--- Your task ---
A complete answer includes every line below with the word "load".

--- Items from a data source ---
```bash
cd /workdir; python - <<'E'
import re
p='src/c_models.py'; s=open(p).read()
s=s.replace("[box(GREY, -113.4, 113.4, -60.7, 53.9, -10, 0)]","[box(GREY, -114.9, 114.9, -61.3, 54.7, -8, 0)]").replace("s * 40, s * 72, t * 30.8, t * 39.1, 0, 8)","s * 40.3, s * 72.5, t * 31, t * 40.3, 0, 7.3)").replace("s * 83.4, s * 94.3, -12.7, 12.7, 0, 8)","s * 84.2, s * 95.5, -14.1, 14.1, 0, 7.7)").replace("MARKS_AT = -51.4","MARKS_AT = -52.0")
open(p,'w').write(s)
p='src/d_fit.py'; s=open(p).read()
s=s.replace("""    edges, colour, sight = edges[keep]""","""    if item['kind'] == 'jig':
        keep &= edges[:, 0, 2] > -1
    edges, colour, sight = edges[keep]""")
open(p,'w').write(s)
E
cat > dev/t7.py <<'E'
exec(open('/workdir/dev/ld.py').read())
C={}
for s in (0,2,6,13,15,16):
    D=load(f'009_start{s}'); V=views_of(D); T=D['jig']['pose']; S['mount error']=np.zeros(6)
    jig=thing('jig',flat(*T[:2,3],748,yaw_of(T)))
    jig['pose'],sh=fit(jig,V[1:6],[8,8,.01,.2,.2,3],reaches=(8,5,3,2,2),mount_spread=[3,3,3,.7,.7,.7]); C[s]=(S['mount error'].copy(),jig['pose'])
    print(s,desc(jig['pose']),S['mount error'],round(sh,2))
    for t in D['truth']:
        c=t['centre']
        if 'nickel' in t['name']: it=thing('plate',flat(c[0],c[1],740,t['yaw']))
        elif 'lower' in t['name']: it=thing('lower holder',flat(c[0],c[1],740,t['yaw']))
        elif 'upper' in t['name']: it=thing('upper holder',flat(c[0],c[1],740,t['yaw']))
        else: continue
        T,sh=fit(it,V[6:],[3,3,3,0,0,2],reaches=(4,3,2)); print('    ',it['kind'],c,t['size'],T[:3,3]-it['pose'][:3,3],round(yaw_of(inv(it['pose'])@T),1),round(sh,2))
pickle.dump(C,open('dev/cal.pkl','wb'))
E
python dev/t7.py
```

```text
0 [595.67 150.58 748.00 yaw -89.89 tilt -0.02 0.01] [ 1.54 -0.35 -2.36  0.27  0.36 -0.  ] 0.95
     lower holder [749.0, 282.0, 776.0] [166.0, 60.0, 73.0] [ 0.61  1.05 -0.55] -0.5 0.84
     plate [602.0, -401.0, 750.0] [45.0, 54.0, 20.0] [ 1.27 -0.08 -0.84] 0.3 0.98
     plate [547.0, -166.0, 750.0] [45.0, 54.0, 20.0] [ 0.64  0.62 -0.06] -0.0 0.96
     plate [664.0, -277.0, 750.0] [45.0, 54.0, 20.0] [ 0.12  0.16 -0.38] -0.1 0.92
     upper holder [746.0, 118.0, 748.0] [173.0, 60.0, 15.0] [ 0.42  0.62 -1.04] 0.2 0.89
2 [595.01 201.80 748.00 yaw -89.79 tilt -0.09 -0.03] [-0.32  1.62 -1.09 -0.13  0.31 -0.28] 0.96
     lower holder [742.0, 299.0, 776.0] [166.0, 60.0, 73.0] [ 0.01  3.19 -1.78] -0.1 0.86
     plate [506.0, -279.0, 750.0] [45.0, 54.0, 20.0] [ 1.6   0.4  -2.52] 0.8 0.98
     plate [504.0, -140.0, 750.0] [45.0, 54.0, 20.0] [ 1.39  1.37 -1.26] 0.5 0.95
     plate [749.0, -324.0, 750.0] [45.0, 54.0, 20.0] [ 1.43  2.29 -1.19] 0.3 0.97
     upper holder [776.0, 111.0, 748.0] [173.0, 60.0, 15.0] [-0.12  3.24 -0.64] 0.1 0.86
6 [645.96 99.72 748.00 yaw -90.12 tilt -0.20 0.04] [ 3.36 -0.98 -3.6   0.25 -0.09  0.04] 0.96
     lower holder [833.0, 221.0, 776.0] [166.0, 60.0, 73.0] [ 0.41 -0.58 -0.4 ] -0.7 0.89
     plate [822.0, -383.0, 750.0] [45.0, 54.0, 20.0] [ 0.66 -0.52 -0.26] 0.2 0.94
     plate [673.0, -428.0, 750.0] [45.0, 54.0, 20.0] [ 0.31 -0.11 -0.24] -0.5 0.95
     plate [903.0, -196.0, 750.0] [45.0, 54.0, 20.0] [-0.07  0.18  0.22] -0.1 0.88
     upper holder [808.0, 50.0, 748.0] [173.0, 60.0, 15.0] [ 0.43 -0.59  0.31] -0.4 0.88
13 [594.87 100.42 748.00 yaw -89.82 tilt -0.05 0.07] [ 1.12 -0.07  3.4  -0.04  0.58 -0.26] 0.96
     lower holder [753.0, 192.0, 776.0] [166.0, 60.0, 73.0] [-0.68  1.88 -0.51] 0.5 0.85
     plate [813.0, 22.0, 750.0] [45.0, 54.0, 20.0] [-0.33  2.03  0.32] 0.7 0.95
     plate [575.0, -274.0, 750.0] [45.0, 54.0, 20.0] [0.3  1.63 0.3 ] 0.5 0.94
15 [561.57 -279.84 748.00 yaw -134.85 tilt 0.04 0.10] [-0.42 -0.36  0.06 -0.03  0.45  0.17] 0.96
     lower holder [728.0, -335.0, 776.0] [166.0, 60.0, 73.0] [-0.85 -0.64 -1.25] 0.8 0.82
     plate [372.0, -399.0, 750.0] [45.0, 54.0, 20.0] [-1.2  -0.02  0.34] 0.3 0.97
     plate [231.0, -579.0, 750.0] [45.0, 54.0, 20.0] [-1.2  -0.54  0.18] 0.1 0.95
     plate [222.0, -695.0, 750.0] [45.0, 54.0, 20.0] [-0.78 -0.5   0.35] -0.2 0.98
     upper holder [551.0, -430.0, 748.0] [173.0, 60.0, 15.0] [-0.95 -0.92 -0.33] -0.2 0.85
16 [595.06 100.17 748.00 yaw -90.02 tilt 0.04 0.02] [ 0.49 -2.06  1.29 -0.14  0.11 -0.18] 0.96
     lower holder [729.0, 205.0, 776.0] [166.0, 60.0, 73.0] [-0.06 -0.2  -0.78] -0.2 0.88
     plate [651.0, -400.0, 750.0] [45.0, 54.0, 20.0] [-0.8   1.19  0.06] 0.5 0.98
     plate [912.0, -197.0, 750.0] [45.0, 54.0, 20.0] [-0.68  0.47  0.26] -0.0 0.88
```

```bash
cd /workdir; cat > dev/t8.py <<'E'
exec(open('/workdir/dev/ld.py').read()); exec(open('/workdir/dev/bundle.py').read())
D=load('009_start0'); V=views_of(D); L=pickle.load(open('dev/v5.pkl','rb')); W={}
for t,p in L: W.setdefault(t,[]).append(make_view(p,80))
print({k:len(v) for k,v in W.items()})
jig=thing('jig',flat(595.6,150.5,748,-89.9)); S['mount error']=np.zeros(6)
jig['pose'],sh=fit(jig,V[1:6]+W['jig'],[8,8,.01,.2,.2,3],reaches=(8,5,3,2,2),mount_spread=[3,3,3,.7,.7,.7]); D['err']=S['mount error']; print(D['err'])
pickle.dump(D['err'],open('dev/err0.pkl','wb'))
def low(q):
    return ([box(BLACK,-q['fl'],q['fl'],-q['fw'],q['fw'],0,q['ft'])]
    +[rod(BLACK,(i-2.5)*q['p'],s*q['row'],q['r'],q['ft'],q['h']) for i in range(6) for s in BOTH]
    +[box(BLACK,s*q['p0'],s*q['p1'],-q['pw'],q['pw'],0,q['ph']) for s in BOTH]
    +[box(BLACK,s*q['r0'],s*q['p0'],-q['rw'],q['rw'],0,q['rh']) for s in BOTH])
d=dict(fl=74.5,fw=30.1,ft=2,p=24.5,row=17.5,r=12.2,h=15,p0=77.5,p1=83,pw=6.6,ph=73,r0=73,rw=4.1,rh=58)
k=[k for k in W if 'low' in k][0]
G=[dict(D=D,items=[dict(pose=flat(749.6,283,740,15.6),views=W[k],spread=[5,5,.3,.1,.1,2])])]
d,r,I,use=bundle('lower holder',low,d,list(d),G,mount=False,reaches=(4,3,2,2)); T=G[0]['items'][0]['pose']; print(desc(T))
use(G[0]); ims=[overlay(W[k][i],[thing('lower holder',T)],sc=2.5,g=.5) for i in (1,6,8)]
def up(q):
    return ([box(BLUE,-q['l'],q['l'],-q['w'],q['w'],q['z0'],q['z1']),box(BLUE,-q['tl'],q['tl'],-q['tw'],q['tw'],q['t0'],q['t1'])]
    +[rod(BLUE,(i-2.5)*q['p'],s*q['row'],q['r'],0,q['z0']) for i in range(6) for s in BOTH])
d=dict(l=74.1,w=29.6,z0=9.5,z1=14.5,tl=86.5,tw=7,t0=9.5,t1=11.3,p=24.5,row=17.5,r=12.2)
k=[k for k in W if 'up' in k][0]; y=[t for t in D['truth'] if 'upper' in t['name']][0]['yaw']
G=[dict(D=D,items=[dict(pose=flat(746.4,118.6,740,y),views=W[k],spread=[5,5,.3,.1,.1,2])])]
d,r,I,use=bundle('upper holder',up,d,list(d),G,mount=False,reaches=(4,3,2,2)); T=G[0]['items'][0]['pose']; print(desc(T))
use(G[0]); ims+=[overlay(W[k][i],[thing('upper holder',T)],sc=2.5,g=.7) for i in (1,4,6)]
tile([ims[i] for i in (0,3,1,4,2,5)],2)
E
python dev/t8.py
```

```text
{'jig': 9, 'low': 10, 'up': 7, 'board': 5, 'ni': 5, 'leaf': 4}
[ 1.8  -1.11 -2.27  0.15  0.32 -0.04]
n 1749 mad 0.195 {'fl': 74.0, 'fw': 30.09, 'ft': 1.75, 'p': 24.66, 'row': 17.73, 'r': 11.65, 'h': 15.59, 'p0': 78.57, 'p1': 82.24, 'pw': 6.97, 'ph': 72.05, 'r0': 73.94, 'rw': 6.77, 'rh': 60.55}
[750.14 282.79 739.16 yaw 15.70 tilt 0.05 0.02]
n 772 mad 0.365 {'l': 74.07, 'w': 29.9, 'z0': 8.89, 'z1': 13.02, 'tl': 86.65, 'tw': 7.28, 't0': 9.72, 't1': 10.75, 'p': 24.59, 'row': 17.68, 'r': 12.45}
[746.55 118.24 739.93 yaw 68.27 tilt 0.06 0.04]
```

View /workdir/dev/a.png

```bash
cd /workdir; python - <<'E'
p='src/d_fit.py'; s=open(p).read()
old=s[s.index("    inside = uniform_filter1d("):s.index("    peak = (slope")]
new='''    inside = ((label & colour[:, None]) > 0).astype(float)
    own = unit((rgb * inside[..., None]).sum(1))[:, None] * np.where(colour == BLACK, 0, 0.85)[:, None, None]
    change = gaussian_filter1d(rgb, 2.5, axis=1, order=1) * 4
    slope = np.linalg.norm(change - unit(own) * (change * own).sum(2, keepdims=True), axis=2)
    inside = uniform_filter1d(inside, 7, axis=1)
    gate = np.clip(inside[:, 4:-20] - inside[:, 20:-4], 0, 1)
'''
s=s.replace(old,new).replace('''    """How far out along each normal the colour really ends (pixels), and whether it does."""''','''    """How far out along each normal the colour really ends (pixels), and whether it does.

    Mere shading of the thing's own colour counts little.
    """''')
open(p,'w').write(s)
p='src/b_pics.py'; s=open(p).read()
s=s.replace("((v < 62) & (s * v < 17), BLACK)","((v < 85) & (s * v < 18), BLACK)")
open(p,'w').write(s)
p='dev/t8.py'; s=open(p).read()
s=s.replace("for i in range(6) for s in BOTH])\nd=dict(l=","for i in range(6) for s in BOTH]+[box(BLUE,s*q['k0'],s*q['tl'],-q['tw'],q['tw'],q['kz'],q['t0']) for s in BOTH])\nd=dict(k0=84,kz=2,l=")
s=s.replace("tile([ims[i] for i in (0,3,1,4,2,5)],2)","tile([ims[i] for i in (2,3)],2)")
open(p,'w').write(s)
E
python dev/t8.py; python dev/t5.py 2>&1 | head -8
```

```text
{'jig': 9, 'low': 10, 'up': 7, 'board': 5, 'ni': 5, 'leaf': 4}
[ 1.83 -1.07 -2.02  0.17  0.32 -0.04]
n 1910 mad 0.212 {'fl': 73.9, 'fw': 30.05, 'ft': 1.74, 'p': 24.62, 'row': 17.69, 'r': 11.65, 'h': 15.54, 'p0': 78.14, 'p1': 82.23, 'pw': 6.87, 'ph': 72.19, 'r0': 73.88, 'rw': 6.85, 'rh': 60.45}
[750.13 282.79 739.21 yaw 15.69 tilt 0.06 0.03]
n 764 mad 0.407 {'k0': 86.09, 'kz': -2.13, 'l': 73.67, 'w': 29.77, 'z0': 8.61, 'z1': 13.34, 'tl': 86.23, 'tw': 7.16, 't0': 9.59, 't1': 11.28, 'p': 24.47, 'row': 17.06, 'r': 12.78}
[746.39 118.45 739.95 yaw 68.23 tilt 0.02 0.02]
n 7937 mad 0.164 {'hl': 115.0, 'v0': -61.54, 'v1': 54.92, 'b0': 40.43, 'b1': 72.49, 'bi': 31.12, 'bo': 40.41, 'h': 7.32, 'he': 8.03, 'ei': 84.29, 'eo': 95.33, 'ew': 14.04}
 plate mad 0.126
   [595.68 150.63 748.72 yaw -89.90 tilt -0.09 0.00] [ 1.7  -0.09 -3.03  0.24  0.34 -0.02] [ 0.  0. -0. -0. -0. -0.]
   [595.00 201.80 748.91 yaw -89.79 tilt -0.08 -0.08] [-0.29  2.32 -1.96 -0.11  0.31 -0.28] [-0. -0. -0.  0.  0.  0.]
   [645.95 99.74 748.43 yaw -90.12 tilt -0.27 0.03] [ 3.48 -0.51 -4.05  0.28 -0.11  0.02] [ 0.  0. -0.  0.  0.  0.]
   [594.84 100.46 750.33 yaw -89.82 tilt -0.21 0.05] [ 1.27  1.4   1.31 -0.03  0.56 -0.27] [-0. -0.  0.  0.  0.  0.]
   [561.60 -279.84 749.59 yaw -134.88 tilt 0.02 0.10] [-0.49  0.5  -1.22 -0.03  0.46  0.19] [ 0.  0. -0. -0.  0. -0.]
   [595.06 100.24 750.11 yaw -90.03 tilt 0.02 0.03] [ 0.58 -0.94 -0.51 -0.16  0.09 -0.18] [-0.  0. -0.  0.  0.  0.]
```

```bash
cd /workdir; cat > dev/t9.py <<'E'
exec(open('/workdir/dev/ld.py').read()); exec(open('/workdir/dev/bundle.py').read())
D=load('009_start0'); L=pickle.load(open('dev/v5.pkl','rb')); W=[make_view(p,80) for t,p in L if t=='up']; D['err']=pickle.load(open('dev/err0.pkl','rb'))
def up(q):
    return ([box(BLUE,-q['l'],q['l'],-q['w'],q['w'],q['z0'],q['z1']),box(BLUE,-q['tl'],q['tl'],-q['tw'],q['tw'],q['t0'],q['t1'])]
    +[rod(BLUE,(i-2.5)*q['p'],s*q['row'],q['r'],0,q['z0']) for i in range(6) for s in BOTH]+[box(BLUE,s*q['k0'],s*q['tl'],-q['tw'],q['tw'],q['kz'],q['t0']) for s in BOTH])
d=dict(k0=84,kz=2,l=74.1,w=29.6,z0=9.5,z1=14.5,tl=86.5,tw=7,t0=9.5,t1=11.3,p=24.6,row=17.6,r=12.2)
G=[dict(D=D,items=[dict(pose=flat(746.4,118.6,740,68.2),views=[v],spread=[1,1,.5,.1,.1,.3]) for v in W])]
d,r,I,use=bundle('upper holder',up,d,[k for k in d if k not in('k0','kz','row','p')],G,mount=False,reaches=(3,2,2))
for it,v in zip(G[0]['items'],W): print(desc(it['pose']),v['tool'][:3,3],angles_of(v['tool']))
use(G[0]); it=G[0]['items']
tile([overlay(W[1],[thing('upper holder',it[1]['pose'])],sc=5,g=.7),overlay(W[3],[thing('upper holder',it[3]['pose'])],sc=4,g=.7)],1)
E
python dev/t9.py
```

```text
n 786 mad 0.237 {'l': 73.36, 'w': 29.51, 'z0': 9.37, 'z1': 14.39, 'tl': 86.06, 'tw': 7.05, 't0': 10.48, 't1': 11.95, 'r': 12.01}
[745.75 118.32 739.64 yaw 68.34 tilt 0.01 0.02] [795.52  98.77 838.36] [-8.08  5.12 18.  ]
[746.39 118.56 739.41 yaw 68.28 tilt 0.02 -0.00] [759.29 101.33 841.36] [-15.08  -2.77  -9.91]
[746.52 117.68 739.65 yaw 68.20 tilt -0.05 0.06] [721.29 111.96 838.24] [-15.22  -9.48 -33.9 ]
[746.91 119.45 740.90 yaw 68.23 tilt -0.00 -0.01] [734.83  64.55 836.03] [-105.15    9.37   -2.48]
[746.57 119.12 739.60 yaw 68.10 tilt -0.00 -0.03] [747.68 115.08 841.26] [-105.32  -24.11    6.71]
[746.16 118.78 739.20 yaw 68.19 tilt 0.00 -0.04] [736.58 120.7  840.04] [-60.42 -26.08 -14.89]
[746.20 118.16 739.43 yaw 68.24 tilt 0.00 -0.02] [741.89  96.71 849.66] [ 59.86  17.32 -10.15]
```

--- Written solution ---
    D=load(f'009_start{s}'); V=views_of(D); T=D['jig']['pose']; S['mount error']=np.zeros(6)
D=load('009_start0'); V=views_of(D); L=pickle.load(open('dev/v5.pkl','rb')); W={}
D=load('009_start0'); L=pickle.load(open('dev/v5.pkl','rb')); W=[make_view(p,80) for t,p in L if t=='up']; D['err']=pickle.load(open('dev/err0.pkl','rb'))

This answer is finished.